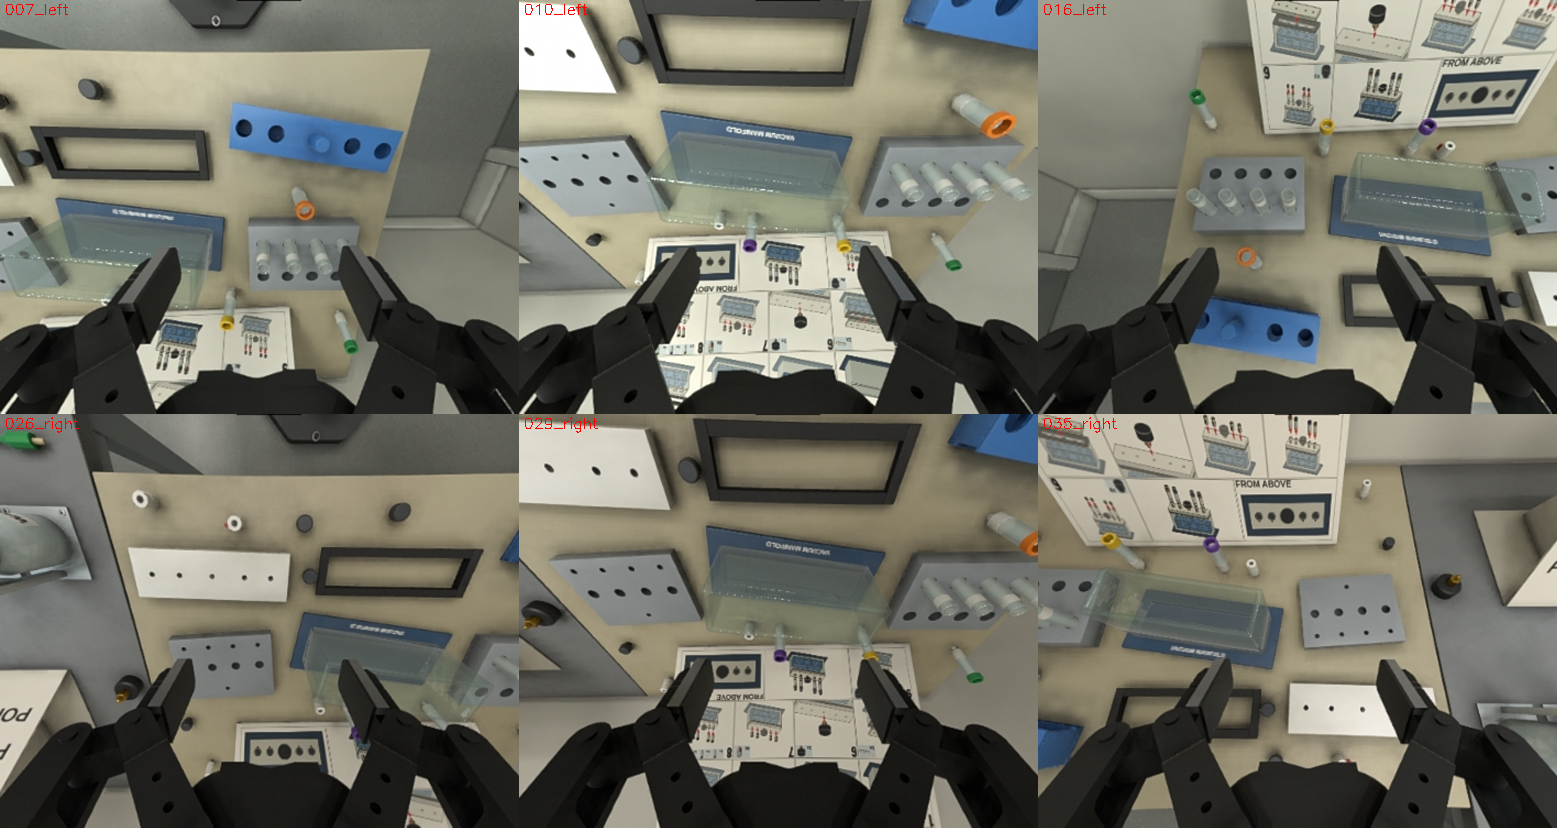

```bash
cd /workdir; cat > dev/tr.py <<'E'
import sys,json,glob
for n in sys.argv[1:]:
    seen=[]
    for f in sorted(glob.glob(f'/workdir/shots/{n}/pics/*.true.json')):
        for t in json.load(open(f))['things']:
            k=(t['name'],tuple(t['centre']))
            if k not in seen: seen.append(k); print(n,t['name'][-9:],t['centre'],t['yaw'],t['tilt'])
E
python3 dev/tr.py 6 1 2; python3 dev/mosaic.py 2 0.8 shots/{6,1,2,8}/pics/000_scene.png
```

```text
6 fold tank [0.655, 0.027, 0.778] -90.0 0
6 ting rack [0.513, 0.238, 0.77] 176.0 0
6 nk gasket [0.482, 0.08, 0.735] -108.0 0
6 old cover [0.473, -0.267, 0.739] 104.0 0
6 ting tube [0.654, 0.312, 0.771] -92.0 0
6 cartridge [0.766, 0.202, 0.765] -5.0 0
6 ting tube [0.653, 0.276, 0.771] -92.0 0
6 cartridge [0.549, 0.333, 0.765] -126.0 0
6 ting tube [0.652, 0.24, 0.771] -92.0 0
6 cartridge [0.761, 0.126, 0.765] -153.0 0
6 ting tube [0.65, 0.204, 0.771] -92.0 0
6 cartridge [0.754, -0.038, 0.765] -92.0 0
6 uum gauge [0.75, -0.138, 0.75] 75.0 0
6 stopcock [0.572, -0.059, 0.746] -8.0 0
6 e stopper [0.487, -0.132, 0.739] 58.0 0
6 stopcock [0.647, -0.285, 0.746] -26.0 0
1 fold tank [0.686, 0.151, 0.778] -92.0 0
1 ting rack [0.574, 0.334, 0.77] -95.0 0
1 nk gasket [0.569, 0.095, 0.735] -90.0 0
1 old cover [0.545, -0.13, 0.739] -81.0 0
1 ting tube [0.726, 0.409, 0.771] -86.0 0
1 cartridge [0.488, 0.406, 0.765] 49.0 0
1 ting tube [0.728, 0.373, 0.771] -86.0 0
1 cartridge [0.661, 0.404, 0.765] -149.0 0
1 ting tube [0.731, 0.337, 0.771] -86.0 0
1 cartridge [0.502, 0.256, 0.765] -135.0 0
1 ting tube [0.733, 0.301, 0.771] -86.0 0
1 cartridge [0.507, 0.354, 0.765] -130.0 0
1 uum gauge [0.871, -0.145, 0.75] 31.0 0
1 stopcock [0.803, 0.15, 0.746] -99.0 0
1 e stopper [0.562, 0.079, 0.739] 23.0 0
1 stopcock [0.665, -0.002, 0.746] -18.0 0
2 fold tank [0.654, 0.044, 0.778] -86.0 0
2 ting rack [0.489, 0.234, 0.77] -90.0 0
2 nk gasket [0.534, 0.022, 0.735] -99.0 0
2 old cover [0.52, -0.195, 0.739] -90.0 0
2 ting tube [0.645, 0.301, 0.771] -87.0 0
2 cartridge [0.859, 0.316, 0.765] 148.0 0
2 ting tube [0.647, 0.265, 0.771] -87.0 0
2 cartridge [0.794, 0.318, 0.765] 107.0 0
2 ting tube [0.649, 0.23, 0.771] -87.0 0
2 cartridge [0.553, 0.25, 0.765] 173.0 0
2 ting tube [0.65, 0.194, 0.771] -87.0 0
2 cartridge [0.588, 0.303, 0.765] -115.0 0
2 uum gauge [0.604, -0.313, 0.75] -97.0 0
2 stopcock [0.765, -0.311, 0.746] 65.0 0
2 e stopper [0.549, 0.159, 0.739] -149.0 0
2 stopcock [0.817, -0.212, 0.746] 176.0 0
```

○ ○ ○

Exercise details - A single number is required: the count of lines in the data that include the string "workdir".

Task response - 2